I have nobody to share my fears and concerns. I don’t have a shoulder to cry on. So I started the diary, a kind of chronicle, hoping that in a thousand years some ugly aliens rediscover this place, happy as pigs in muck, believing to have found the biggest antigravium deposits in history. Just as we did two centuries ago. I also hope they’ll finally screw it up, just as we did. Perhaps, someone will find my records and will be able to decode them. If I was really destined for something, let at least these aliens learn how it all really started. Perhaps, they will recall us from time to time.
I finally managed it. Just one more shot and I’m a couple of chapters into the novel.
That’s it for today.
Pulsation 194, day 25
Empire style: October, 25, 2987 A.D.
- End of the message -
Footnotes:
Abory(-ies) - the native inhabitants of K’Tarsis, the shortening from aborigines.
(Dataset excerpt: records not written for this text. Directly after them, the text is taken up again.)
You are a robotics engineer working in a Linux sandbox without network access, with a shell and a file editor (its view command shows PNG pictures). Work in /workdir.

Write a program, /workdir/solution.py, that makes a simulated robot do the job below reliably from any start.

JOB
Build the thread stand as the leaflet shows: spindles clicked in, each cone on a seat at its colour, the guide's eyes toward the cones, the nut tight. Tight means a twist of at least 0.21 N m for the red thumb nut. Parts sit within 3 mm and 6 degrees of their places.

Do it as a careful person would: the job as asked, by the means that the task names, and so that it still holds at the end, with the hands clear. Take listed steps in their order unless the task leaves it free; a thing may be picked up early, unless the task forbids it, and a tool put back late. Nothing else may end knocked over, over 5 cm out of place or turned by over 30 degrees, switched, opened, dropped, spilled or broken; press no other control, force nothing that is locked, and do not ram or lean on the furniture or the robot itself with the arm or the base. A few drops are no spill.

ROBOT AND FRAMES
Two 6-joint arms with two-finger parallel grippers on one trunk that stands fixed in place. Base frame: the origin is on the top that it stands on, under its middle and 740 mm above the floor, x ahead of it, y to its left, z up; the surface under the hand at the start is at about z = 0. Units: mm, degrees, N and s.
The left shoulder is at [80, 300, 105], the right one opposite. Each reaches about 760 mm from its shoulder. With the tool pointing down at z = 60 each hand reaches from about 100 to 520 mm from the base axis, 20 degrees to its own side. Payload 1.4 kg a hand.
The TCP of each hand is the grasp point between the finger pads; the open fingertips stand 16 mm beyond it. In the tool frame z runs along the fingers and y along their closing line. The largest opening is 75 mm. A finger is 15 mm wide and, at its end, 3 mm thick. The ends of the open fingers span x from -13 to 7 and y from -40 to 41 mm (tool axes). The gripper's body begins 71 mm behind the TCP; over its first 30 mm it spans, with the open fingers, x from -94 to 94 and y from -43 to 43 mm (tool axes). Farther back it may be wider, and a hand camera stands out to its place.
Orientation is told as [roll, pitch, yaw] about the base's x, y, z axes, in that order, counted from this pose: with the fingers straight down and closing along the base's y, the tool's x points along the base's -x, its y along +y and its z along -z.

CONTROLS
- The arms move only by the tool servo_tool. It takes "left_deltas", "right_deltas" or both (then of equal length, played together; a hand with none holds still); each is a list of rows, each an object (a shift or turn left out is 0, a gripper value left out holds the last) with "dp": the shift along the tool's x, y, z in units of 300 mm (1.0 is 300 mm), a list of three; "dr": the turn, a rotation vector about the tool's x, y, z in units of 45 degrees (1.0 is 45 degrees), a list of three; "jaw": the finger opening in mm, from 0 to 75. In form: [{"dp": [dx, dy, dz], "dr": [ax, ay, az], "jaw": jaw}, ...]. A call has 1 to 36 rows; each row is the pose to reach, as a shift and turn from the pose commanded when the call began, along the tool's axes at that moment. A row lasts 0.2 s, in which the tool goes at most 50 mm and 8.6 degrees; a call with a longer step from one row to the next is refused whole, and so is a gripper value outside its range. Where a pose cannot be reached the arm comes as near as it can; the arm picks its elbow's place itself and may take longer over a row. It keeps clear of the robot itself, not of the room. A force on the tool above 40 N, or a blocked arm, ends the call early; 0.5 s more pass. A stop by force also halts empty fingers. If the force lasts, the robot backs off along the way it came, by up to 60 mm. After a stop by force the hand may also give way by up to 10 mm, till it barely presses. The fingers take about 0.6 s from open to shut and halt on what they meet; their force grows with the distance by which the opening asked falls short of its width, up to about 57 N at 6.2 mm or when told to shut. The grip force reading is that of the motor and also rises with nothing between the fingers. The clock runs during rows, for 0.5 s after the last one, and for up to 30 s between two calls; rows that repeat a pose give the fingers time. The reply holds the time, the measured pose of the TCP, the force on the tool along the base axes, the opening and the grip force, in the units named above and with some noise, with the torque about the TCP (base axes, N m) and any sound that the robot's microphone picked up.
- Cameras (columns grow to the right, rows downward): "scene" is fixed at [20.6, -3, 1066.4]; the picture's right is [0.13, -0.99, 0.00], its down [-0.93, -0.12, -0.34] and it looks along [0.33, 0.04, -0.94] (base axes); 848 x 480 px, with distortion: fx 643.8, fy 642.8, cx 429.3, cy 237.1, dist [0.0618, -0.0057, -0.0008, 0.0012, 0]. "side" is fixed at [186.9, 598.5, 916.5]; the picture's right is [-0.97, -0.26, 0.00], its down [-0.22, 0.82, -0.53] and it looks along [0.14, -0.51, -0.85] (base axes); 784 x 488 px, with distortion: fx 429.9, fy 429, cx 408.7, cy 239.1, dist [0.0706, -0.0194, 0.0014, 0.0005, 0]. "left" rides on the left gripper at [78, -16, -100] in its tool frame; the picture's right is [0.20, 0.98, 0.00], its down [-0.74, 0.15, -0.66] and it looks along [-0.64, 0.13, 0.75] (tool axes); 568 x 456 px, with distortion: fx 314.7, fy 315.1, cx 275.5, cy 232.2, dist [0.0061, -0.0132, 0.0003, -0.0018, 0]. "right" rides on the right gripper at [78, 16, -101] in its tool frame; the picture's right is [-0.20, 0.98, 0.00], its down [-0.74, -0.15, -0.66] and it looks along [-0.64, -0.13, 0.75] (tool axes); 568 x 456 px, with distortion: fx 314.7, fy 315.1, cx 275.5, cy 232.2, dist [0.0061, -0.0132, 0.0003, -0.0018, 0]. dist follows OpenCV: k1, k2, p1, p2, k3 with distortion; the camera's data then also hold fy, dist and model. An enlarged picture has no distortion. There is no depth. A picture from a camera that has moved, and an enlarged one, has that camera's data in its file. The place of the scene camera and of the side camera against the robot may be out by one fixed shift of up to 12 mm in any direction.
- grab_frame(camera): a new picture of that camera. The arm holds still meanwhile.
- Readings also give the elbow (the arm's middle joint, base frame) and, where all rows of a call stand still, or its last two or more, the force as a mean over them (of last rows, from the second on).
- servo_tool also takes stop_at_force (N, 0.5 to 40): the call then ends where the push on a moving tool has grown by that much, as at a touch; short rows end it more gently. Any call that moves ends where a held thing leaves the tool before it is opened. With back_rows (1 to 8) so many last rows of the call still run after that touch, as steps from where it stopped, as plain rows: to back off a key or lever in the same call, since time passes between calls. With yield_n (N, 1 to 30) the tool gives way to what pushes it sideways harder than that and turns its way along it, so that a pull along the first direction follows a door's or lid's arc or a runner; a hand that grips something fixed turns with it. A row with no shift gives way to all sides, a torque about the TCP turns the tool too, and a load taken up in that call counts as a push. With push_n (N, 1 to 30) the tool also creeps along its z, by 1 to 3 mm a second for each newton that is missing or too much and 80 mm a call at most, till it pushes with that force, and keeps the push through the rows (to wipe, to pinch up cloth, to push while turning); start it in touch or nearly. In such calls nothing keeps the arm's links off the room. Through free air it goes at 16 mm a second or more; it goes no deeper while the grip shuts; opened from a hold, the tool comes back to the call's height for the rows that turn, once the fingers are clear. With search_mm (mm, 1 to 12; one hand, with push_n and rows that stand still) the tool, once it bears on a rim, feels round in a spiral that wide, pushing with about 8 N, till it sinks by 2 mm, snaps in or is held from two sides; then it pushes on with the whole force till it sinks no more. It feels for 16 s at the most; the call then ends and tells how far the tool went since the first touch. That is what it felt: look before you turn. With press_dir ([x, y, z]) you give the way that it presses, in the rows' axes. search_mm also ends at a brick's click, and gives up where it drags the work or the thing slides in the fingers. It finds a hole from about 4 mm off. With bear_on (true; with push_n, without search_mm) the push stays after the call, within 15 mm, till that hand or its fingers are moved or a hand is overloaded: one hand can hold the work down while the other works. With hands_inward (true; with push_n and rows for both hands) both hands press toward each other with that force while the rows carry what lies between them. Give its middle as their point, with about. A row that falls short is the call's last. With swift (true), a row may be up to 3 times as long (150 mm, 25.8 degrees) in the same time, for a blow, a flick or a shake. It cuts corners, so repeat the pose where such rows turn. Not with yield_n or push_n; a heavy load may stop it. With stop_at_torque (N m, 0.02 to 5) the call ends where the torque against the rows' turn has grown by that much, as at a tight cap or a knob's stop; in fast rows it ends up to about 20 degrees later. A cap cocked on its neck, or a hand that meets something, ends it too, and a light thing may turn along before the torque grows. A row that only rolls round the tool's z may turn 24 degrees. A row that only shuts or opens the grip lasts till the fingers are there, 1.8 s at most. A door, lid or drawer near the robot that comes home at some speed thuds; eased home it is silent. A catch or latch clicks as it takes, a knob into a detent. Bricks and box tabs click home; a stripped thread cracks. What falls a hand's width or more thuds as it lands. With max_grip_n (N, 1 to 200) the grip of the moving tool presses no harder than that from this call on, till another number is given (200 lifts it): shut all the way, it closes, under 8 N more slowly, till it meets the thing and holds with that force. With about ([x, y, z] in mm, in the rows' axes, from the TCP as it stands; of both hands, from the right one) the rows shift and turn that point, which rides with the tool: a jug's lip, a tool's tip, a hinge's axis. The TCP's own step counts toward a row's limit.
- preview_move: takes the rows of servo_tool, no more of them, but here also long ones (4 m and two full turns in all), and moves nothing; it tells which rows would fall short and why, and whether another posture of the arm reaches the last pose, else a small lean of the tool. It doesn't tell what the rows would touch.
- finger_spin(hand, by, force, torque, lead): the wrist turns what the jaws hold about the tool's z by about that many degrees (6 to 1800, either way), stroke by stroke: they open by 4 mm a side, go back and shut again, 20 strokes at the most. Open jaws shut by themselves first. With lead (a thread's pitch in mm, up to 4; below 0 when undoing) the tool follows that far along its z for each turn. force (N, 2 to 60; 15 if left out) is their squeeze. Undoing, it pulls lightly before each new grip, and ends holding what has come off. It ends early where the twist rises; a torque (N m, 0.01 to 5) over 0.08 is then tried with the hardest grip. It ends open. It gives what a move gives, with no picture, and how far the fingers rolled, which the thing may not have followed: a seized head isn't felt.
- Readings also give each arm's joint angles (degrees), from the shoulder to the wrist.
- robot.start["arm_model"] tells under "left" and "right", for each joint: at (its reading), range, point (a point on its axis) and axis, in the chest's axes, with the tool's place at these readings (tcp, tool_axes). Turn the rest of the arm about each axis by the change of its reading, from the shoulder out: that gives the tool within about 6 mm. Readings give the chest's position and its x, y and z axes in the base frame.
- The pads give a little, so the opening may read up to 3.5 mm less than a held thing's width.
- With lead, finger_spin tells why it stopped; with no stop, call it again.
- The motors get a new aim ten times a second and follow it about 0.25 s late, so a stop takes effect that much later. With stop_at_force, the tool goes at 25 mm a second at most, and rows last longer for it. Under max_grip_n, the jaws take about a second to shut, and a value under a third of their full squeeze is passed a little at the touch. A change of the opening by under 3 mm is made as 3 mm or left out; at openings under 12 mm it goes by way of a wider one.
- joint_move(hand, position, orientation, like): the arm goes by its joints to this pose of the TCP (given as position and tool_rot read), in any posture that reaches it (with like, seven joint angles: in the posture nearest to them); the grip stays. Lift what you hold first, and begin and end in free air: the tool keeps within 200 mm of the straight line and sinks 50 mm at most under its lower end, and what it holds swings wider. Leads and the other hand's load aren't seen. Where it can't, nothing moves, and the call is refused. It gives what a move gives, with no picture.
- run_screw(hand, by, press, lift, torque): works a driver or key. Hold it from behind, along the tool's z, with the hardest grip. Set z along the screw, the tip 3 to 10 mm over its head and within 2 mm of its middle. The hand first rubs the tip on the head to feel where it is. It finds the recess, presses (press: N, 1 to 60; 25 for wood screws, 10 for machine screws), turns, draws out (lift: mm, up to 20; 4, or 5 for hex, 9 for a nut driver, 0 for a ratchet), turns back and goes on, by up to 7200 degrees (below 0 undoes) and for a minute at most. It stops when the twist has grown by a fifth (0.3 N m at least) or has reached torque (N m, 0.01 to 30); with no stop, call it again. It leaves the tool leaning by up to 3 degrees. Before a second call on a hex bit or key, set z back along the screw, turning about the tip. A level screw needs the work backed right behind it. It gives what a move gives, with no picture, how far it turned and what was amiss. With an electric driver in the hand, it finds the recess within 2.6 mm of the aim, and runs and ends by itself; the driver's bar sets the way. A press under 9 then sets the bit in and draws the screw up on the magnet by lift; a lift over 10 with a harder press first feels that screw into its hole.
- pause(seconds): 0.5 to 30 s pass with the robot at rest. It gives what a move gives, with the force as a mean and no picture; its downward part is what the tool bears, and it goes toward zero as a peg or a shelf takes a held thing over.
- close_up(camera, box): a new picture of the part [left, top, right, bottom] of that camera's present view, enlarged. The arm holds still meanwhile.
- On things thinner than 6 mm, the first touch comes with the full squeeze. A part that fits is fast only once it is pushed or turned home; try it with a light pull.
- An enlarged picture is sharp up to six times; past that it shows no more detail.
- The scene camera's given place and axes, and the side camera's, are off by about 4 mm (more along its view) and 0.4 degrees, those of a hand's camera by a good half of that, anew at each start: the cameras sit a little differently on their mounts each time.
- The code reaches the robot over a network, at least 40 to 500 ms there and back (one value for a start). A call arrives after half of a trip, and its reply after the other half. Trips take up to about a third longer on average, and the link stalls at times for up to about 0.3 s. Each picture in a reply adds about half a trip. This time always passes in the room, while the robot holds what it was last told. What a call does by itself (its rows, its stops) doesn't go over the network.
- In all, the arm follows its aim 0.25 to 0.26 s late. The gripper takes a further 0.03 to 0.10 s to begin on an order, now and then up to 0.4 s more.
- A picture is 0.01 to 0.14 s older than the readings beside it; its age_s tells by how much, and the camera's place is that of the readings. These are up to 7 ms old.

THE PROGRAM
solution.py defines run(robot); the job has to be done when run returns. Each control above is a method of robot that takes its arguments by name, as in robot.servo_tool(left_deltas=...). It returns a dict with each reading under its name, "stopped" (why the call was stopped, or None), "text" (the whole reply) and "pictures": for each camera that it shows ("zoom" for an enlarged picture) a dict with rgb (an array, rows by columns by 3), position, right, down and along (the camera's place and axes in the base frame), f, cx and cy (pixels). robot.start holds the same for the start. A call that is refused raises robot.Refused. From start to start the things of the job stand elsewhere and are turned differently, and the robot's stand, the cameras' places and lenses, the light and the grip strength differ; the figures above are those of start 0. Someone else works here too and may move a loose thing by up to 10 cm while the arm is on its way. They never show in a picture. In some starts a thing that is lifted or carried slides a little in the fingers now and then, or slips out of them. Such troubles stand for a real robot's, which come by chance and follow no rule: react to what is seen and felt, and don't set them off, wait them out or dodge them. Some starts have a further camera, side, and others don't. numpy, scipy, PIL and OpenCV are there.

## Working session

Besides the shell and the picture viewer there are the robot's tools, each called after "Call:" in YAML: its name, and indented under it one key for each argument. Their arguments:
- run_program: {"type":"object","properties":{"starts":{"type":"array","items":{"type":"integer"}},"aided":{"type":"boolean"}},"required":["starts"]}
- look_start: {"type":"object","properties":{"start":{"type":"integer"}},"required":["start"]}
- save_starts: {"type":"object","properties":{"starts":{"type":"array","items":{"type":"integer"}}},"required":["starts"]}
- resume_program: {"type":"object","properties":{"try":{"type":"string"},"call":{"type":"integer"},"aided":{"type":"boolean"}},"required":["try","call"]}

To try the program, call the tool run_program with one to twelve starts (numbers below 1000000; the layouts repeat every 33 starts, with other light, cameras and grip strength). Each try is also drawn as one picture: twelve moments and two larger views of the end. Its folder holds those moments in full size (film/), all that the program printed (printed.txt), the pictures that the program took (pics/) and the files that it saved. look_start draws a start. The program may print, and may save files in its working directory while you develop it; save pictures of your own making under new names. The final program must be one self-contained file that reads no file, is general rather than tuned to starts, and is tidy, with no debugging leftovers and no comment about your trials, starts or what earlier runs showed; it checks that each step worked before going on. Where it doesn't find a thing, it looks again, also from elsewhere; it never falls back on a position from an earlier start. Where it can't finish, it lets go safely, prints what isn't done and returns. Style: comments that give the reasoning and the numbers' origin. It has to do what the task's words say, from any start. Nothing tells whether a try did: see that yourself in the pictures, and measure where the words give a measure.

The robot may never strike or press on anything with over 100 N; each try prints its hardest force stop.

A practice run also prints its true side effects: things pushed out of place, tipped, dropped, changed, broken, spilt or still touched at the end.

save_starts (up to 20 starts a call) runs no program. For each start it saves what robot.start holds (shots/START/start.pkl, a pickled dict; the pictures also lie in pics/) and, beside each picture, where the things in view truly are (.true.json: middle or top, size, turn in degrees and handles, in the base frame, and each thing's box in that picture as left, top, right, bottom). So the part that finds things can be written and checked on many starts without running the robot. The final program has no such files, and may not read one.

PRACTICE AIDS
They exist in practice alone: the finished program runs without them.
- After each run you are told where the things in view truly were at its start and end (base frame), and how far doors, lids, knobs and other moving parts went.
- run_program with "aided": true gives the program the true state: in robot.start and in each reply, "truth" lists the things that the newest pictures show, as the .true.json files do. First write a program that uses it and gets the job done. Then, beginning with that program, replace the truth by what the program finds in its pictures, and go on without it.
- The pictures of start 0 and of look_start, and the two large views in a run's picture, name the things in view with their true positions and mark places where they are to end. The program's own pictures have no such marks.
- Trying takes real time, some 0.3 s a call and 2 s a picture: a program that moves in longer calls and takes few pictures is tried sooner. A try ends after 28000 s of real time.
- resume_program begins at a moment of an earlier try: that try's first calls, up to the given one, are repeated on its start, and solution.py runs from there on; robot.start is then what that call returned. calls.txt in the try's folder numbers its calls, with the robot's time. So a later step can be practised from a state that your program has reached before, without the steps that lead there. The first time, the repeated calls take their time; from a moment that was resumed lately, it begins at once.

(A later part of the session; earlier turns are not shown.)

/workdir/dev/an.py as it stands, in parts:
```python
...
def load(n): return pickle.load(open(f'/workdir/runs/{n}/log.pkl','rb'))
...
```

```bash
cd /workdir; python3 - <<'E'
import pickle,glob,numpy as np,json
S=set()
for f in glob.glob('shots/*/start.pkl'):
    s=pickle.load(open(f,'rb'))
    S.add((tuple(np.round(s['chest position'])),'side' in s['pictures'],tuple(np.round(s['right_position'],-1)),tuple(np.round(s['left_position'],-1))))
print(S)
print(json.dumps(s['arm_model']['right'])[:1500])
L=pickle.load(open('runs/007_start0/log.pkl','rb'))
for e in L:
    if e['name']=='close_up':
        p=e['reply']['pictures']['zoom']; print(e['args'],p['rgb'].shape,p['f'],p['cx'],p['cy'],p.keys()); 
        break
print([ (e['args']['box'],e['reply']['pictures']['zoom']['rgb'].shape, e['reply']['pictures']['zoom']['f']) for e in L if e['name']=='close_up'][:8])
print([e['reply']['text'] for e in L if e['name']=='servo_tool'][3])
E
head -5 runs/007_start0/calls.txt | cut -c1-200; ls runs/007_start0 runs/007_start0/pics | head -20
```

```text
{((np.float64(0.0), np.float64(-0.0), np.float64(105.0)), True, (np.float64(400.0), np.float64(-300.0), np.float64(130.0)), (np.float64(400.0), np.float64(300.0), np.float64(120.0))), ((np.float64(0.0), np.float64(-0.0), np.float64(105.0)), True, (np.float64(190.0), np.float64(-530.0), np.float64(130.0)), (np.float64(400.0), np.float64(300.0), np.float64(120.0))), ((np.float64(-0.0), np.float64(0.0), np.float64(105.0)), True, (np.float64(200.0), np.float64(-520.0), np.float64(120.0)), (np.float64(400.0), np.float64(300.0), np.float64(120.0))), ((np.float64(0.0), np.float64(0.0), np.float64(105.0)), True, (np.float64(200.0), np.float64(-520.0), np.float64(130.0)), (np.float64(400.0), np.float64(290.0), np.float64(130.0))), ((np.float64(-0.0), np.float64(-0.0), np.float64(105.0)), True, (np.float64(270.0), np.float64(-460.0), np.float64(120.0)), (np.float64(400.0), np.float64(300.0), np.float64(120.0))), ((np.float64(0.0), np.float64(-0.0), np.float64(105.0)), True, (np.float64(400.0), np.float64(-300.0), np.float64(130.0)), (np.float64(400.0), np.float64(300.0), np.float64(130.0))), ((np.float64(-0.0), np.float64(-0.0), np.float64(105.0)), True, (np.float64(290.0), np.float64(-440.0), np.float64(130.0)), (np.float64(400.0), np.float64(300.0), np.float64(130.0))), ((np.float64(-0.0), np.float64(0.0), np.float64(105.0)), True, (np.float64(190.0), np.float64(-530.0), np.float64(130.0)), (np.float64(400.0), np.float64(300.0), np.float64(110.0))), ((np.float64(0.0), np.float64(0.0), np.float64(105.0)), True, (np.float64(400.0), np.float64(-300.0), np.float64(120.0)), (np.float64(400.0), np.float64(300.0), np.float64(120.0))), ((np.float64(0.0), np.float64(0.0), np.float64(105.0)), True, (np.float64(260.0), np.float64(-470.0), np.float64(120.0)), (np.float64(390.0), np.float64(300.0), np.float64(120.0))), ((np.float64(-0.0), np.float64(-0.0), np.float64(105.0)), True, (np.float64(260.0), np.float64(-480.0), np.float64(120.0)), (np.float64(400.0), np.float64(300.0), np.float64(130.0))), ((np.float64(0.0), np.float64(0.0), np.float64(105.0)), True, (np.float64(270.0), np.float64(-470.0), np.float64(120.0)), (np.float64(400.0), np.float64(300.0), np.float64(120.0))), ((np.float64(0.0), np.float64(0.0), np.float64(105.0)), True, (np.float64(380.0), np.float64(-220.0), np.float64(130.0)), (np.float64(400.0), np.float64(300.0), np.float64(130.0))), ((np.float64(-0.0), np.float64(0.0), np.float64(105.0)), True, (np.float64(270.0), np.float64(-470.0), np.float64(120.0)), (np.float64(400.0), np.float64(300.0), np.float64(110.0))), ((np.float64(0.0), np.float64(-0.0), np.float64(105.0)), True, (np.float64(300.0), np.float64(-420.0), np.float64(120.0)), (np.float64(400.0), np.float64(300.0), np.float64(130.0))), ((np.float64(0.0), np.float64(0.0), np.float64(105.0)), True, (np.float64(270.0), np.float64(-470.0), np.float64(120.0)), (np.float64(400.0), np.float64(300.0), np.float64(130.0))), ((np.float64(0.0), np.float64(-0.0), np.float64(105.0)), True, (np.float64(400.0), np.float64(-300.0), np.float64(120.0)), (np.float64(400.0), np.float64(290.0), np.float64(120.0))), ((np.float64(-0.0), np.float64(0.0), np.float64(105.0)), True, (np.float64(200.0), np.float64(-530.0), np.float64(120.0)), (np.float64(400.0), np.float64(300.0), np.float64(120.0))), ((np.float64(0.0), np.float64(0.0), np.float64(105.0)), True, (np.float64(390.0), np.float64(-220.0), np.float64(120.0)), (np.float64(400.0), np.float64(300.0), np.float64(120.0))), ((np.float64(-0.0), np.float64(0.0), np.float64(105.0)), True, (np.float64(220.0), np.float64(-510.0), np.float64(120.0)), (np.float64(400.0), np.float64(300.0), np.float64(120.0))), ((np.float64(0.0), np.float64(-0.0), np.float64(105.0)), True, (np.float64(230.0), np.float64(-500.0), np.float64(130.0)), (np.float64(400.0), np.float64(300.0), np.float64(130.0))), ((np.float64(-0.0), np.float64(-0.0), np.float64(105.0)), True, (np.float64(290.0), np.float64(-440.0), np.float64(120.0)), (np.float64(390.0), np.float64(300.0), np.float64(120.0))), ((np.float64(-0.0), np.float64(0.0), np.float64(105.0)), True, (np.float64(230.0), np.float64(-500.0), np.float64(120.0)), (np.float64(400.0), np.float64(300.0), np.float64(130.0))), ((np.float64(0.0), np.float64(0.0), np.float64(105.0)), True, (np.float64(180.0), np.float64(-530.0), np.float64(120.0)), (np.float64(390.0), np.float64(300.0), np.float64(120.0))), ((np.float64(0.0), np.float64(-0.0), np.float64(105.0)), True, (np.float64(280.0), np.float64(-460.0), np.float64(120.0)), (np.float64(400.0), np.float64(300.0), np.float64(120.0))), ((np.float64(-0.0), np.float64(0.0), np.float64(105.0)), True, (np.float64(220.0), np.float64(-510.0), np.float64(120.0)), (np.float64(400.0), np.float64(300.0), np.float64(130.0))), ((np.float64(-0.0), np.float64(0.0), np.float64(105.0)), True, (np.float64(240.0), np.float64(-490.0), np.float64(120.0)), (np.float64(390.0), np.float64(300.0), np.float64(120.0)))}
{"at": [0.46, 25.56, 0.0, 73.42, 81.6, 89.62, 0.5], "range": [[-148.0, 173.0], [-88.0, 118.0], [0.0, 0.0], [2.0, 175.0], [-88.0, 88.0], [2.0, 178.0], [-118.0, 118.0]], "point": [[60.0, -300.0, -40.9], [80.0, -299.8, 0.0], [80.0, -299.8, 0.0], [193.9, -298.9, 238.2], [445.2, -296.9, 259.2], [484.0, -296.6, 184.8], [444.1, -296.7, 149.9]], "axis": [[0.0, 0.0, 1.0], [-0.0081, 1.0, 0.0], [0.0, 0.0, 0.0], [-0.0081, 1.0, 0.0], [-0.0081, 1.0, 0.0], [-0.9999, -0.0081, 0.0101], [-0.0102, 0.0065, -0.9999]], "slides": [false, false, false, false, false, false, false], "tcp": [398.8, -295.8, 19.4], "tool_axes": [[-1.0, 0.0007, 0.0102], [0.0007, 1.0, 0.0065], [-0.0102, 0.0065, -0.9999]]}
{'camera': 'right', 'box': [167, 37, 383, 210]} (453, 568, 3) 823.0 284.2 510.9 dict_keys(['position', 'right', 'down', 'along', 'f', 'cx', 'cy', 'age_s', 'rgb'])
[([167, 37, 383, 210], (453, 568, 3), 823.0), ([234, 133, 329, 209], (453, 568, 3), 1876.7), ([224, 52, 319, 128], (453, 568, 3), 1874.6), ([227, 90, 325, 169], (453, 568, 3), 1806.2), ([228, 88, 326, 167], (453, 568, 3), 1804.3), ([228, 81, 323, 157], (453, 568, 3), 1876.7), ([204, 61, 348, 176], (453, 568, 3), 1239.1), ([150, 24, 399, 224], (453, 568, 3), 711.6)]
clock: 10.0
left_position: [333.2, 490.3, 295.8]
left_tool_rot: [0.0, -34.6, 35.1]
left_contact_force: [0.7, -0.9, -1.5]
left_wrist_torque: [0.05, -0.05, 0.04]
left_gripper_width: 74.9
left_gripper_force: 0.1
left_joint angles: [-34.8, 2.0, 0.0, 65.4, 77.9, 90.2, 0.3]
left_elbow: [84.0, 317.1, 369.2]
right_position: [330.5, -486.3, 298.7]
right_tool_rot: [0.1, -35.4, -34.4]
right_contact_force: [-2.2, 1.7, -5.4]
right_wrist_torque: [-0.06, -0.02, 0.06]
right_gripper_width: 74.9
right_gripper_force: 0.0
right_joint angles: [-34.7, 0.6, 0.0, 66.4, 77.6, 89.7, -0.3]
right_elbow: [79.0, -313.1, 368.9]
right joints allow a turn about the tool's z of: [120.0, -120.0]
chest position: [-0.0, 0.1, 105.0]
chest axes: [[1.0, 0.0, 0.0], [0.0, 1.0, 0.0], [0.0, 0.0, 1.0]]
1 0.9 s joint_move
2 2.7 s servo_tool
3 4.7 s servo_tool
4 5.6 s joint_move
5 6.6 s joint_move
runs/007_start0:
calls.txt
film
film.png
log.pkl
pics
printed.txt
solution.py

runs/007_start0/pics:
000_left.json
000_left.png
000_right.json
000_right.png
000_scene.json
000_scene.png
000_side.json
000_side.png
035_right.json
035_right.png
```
Antigravium, the greeny – valuable mineral used for levitation plates/gravitational engines and other devices influencing gravitation. The main reason of K’Tarsis colonization.
The Big Scar – a giant canyon crossing the northern hemisphere of the planet very close to the equator. A big obstacle on the way of all travelers and caravans.
Free trader – a space travelling merchant independent of any organization or league. Exists as a class of society only in infamous Frontier worlds. Such businessman often deal with smuggle and slave trade.
Pulsation – the period of time on K’Tarsis, local “year”. The star giving light to K’Tarsis has an unpleasant peculiarity: every 186 days it rapidly extends becoming 1.5 times bigger and then gets back to its initial size, thus generating an intensive outburst of radiation in all spectra. On K’Tarsis this is the time of ionic storms and enhanced radiation danger. It’s not known what causes such activity of the star. The pulsations hinder the mining of antigravium by high-tech equipment. Every 186 days all electronic equipment is at risk of damaging or irreparable breakdown. The effective shielding is too expensive.
Spacer — a person spending most of his time in space, on spaceships or space stations.